Top Stories from the VMAs: Justin Timberlake and Eminem

2013 MTV Video Music Awards - Show

My brain was raped last night. First I watched Breaking Bad, which had my heart racing from start to finish (if you don’t watch this show, then there’s something missing in your life). Then I caught up on MTV’s version of the Grammy’s, which, as expected, offered both incredible and embarrassing highlights. Lady Gaga kicked things off with an electric performance, and Miley Cyrus raged with teddy bears, Robin Thicke, and a woman with a Nicki Minaj-size ass. But one of the moments everyone’s talking about is when the VMAs turned into a Justin Timberlake concert. My last article discussed some of the most legendary acts in VMA history; well, after watching an N’Sync reunion, ten minutes of JT’s dance moves and biggest solo hits, and the Barclay’s Center nearly collapsing with thunderous applause, I think it’s safe to say that this performance will now be joining the discussion. Justin was also awarded the Video of the Year Moonman trophy and the Michael Jackson Video Vanguard Award. I remember the days in elementary school when I, and so many other males of my generation, despised Justin Timberlake because he was everything that we wanted to be: a young, handsome, wealthy, talented superstar who, if he wasn’t dating Britney Spears (who happened to be the hottest girl on the planet at the time), could get any girl he wanted. But as Justin and the males of my generation grew, we learned to accept JT for what he truly is: a boss (this same thing happened with Leonardo DiCaprio).  The man has gone from pop culture icon to living legend—not just in music but in the entertainment industry as a whole. His movie career includes a role in an Oscar nominated, commercially successful film, The Social Network, and his appearances on SNL bring the show its highest ratings.


But something else happened during last night’s show that has the Internet buzzing. Another late 90s/early 2000’s legend made a special appearance at the VMAs—though not in the way you’d expect.
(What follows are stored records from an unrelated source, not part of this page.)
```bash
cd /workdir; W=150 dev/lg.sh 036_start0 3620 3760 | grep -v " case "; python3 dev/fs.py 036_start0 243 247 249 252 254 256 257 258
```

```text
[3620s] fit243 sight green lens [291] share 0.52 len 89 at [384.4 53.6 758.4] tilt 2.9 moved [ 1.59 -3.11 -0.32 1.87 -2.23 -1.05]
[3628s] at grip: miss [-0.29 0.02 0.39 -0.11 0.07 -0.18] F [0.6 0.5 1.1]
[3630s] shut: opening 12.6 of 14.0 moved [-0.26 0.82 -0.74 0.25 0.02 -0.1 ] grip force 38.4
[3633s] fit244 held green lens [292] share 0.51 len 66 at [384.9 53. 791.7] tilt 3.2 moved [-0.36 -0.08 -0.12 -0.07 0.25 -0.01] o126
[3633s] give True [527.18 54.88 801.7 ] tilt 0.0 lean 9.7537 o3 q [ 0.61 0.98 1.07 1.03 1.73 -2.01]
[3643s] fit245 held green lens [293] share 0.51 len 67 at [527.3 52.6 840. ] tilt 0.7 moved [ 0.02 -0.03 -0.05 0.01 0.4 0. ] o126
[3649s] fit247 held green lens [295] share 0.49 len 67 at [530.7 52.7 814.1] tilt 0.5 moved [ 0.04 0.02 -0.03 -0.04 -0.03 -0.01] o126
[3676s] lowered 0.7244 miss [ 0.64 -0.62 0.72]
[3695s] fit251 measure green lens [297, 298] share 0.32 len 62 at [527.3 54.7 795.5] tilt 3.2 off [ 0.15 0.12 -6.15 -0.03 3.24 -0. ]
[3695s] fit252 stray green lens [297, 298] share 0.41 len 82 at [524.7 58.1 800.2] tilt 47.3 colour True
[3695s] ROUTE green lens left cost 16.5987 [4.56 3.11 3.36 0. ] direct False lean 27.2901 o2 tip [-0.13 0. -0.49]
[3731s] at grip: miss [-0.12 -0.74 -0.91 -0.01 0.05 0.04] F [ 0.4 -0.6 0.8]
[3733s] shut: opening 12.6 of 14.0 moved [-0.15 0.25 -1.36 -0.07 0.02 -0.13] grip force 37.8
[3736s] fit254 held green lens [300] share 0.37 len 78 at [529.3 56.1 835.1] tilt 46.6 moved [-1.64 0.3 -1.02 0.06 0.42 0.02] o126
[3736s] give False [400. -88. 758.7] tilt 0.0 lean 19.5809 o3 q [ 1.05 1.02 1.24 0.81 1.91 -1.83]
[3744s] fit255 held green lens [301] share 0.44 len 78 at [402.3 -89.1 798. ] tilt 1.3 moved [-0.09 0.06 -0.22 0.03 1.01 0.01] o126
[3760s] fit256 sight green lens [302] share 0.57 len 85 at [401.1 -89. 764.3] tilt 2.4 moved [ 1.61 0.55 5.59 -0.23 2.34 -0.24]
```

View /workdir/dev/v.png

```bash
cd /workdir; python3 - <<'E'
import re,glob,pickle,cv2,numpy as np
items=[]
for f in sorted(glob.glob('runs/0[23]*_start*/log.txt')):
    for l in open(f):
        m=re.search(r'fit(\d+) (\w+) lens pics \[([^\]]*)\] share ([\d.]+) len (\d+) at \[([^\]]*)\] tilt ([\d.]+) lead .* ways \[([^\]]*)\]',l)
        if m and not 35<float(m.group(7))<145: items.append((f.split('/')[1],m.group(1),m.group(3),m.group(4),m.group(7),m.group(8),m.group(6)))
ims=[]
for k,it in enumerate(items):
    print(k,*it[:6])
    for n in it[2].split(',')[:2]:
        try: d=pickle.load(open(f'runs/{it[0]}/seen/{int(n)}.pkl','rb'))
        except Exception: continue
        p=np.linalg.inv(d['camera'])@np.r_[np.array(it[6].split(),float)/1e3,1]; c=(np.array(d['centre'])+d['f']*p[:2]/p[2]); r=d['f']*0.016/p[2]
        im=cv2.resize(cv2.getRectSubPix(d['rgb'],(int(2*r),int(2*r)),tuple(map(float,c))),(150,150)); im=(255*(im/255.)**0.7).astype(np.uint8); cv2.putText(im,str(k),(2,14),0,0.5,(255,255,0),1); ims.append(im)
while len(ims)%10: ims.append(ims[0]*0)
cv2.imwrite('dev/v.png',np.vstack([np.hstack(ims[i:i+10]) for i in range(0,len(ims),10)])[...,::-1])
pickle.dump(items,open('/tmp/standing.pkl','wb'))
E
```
Through two separate Beats by Dre commercials, Eminem revealed some mind-blowing information:

1. His next album will be released on November 5, 2013. Mark the date in your calendars.

2. Both commercials featured snippets of what sounds like two different songs off Eminem’s new album. One song flaunts a high-pitched, slow-talking voice that’s reminiscent of old school Eminem. The other is his first single, Berzerk, which is set to be released this coming Tuesday. It’s a badass, hard-hitting tune that should’ve been what Just Lose It sounded like back in 2004. And if these tracks are any indication of how the rest of the album will sound, then we can truly expect an amazing body of work.


3. The new album will be called MMLP2. As in Marshall Mathers LP 2. As in the sequel to his sophomore album, Marshall Mathers LP. This news is so massive that I barely know how to tackle it. MMLP is an historic point in music’s timeline for so many reasons. It made Eminem a star and also the voice of a generation of kids who were fed up with radio’s squeaky-clean pop acts. But most importantly of all, it broke down racial barriers by introducing white suburbia to a predominately black art form and paving the way for future white rappers like Macklemore, Mac Miller, Machine Gun Kelly, and yes, even Asher Roth. Following its release on May 23, 2000, MMLP became the fastest selling album by a solo artist ever. That record has since changed, but it still remains the fastest selling album in hip-hop history. With classics such as Stan, The Real Slim Shady, The Way I Am, and Kim, it gave fans a glimpse at the man behind the moniker and showcased the characteristics that so clearly define Eminem’s music today: intimate details of his personal life, vivid storytelling, a complex rhyme scheme, over-the-top misogyny and violence, and his notorious I-don’t-give-a-F attitude—and we all eagerly ate it up. The album was awarded Grammy’s, was both praised and reviled by critics, was adored by fans all over the world, and was protested by just about every human rights organization under the sun, particularly LGBT organizations—simply because activists misconstrued Eminem’s obviously exaggerated humor for real life beliefs. Despite the criticism and protests, or maybe because of them, MMLP has been certified diamond by the RIAA (10 million copies sold) and is known as one of the greatest albums ever recorded.

4. Eminem actually pops up in one of the commercials—and he’s blonde. This was the Eminem that the world fell in love with. Slim Shady, the beach blonde white kid from the ghetto who wasn’t afraid to speak his mind, even when much of what he said was insane. Following his recovery from a nearly fatal drug addiction, Eminem revamped his image with the 2009 and 2010 respective albums Relapse and Recovery and got rid of the blonde hair, as a way to say goodbye to Slim Shady and his excessive, drug-fueled ways. But what does it mean now that Eminem is blonde again? Is this new album, MMLP2, going to be as crazy, offensive, and wonderfully obscene as MMLP? Is the world going to experience an Eminem that we haven’t seen or heard since his third album, The Eminem Show? What new tricks (or old tricks) does Marshall Mathers have up the sleeves of his white t-shirt this time? I’m not sure, but I can’t wait until November 5 to find out.